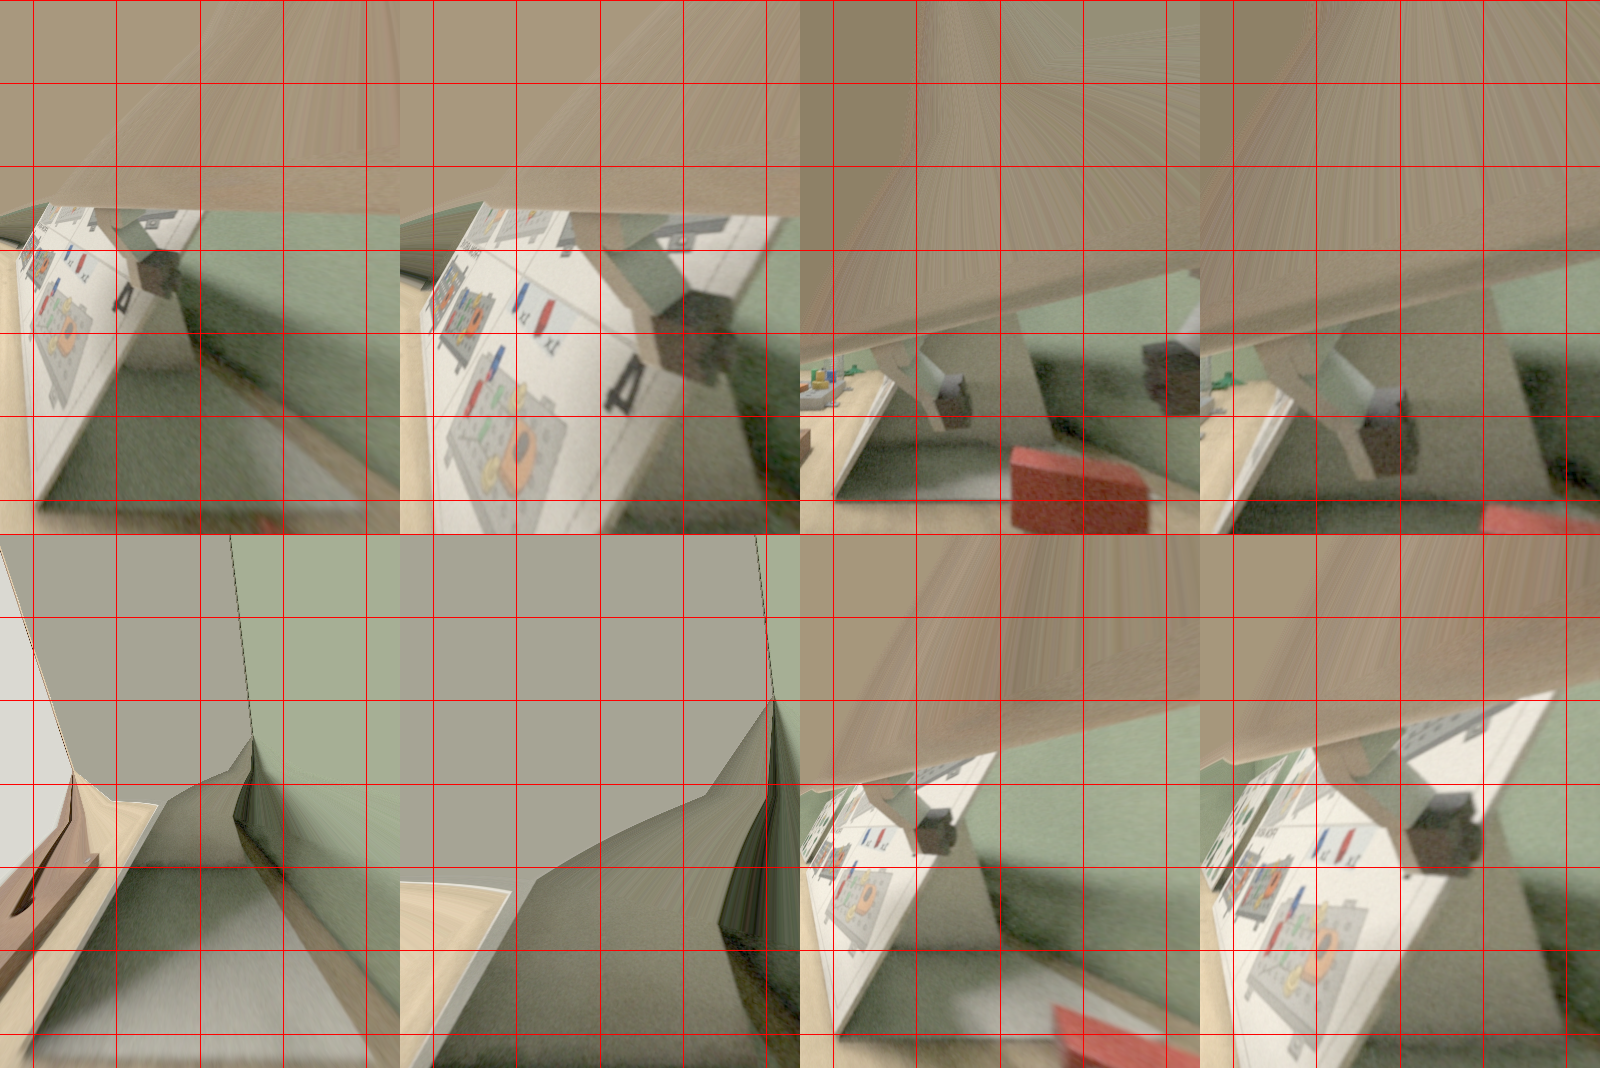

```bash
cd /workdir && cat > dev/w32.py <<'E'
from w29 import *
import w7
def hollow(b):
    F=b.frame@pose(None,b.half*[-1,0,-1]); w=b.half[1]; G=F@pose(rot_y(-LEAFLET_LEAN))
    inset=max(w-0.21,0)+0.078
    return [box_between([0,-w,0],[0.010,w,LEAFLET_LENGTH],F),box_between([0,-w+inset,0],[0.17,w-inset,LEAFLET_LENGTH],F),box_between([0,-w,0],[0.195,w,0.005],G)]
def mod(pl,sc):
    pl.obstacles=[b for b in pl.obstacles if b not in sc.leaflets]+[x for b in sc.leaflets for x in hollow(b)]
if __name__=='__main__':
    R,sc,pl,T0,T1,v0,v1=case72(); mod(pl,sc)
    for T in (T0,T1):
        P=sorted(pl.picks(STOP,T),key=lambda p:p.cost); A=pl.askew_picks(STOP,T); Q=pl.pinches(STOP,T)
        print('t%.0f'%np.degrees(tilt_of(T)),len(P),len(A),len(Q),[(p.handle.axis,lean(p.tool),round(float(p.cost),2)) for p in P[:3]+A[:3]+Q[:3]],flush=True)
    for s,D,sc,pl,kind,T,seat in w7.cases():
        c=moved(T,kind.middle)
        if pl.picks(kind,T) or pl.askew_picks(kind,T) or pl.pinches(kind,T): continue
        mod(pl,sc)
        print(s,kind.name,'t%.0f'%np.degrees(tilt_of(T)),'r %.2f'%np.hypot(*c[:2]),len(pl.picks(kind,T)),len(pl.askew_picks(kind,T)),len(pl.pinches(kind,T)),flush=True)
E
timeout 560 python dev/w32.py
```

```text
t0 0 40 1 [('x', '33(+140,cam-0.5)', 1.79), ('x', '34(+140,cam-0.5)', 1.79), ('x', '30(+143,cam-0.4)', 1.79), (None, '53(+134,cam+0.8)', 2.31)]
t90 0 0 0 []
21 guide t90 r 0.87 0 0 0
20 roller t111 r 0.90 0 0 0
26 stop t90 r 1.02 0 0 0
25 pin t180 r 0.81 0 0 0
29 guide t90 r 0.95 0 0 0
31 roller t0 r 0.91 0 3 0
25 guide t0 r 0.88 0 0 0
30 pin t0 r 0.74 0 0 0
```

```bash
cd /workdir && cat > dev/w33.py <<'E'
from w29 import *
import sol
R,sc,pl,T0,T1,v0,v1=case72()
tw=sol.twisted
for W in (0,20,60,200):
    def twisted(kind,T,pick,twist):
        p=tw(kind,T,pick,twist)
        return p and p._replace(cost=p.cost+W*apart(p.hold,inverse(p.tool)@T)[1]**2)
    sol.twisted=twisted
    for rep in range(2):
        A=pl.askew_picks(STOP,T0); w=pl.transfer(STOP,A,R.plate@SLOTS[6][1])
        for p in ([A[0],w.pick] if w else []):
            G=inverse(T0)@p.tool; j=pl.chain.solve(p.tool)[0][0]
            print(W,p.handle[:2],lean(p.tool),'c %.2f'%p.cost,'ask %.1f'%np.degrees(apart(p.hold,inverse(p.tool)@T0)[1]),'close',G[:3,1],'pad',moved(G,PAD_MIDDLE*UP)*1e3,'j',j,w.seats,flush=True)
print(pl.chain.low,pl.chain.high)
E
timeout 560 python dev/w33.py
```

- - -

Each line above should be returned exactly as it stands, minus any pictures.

```bash
cd /workdir && cat > dev/w32.py <<'E'
from w29 import *
import w7
def hollow(b):
    F=b.frame@pose(None,b.half*[-1,0,-1]); w=b.half[1]; G=F@pose(rot_y(-LEAFLET_LEAN))
    inset=max(w-0.21,0)+0.078
    return [box_between([0,-w,0],[0.010,w,LEAFLET_LENGTH],F),box_between([0,-w+inset,0],[0.17,w-inset,LEAFLET_LENGTH],F),box_between([0,-w,0],[0.195,w,0.005],G)]
def mod(pl,sc):
    pl.obstacles=[b for b in pl.obstacles if b not in sc.leaflets]+[x for b in sc.leaflets for x in hollow(b)]
if __name__=='__main__':
    R,sc,pl,T0,T1,v0,v1=case72(); mod(pl,sc)
    for T in (T0,T1):
        P=sorted(pl.picks(STOP,T),key=lambda p:p.cost); A=pl.askew_picks(STOP,T); Q=pl.pinches(STOP,T)
        print('t%.0f'%np.degrees(tilt_of(T)),len(P),len(A),len(Q),[(p.handle.axis,lean(p.tool),round(float(p.cost),2)) for p in P[:3]+A[:3]+Q[:3]],flush=True)
    for s,D,sc,pl,kind,T,seat in w7.cases():
        c=moved(T,kind.middle)
        if pl.picks(kind,T) or pl.askew_picks(kind,T) or pl.pinches(kind,T): continue
        mod(pl,sc)
        print(s,kind.name,'t%.0f'%np.degrees(tilt_of(T)),'r %.2f'%np.hypot(*c[:2]),len(pl.picks(kind,T)),len(pl.askew_picks(kind,T)),len(pl.pinches(kind,T)),flush=True)
E
timeout 560 python dev/w32.py
```

```text
t0 0 40 1 [('x', '33(+140,cam-0.5)', 1.79), ('x', '34(+140,cam-0.5)', 1.79), ('x', '30(+143,cam-0.4)', 1.79), (None, '53(+134,cam+0.8)', 2.31)]
t90 0 0 0 []
21 guide t90 r 0.87 0 0 0
20 roller t111 r 0.90 0 0 0
26 stop t90 r 1.02 0 0 0
25 pin t180 r 0.81 0 0 0
29 guide t90 r 0.95 0 0 0
31 roller t0 r 0.91 0 3 0
25 guide t0 r 0.88 0 0 0
30 pin t0 r 0.74 0 0 0
```

```bash
cd /workdir && cat > dev/w33.py <<'E'
from w29 import *
import sol
R,sc,pl,T0,T1,v0,v1=case72()
tw=sol.twisted
for W in (0,20,60,200):
    def twisted(kind,T,pick,twist):
        p=tw(kind,T,pick,twist)
        return p and p._replace(cost=p.cost+W*apart(p.hold,inverse(p.tool)@T)[1]**2)
    sol.twisted=twisted
    for rep in range(2):
        A=pl.askew_picks(STOP,T0); w=pl.transfer(STOP,A,R.plate@SLOTS[6][1])
        for p in ([A[0],w.pick] if w else []):
            G=inverse(T0)@p.tool; j=pl.chain.solve(p.tool)[0][0]
            print(W,p.handle[:2],lean(p.tool),'c %.2f'%p.cost,'ask %.1f'%np.degrees(apart(p.hold,inverse(p.tool)@T0)[1]),'close',G[:3,1],'pad',moved(G,PAD_MIDDLE*UP)*1e3,'j',j,w.seats,flush=True)
print(pl.chain.low,pl.chain.high)
E
timeout 560 python dev/w33.py
```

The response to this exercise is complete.